Лютава медленно подняла веки, но зелень ветвей и белизна стволов поначалу казались призрачными, прозрачными, и через них отчетливо просвечивали темные глубины Навного мира. Там жил ее дух-покровитель, ее защитник и помощник, явившийся к ней при первом взрослом посвящении шесть лет назад. Благодаря ему она, юная дочь князь Вершина и волхвы Семилады, стала не просто жрицей, а волхвой-кудесницей – одной из тех, кто умеет говорить с Навным миром и ходить по его незримым тропам. Дух, ранее принадлежавший одному из ее далеких предков, значительно увеличивал ее силы. Но взамен он требовал очень важной услуги от Лютавы. Избранная духом, она не могла никого любить и не могла выйти замуж, пока дух не укажет ей того, для кого ее предназначил. Для этого у него имелись свои причины, и очень важные. Лютава не жалела, что шесть лет назад согласилась на эти условия. Но ждать, когда настанет срок, становилось с каждым годом все тяжелее. Особенно в такие дни, как сегодня, когда жажда жизни и любви наполняет землю и людей.

Прижимаясь к березе, Лютава снова закрыла глаза и снова попыталась представить его, своего неземного гостя, в облике живого человека. Представить, каким он был, когда триста лет назад жил на Дунае, звался варгой Радом и водил свою дружину побратимов-бойников в набеги на земли Византии. Греки боялись и ненавидели их, а славяне слагали о них песни и сказания. Лютава знала, что в прежнем облике варга Радом никогда к ней не придет, но думала о нем, невольно пытаясь угадать свое будущее. Но облик его ускользал, не давался внутреннему взору.

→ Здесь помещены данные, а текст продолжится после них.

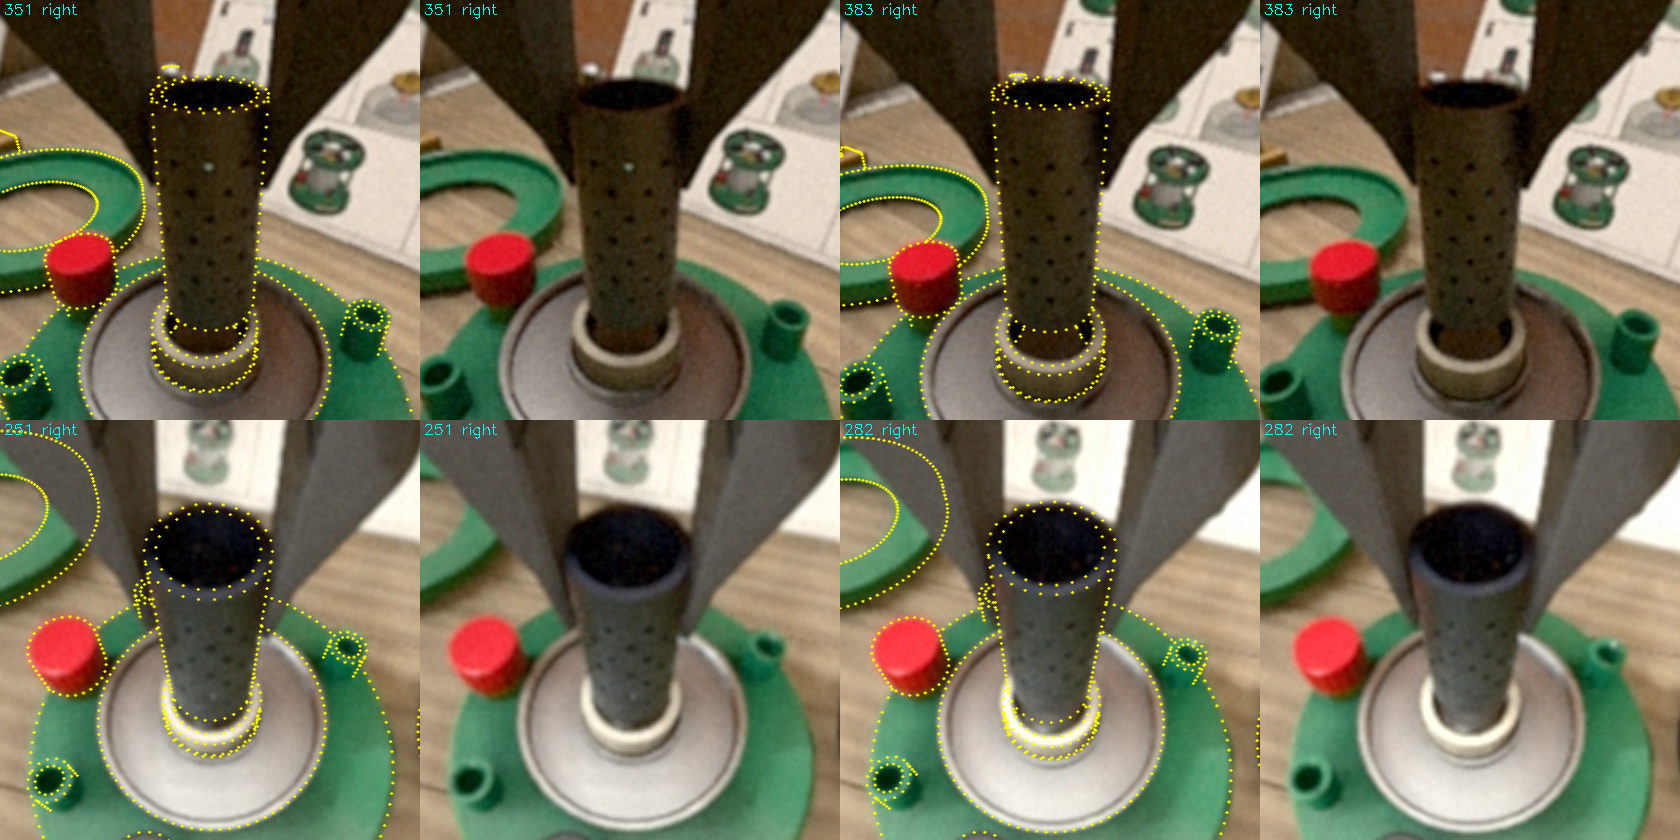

Имелись причины, по которым Лютава не рвалась замуж. Но она знала, что однажды встретить будущего мужа ей суждено, чтобы дать жизнь ребенку, ради которого дух и дарит ей свое покровительство. И ей уже давно хотелось, чтобы все это случилось побыстрее, чтобы она выполнила свой долг перед покровителем из Навного мира и получила свободу. И вот – опять нет…

Рядом послышался шорох, шум шагов по высокой траве, но Лютава, увлеченная своими мыслями, не сразу услышала. Рядом кто-то остановился: очнувшись, она уловила чье-то тяжелое, усталое дыхание. Ее пришедшие видеть не могли: Лютаву заслоняли толстая береза и раскидистый ореховый куст, а к тому же она так растворилась в дыхании леса, что почти слилась с ним.

– Да ну… пусти! – раздался мягкий девичий голос, и она узнала Далянку. – Пусти, говорю!

Задыхающийся мужской голос назвал девушку по имени, и Лютава его тоже узнала. Это был Хвалислав, ее сводный брат, второй сын князя Вершины.

– Ну, что ты? – прерывисто дыша, шептал он. – Сейчас можно. Никто не скажет…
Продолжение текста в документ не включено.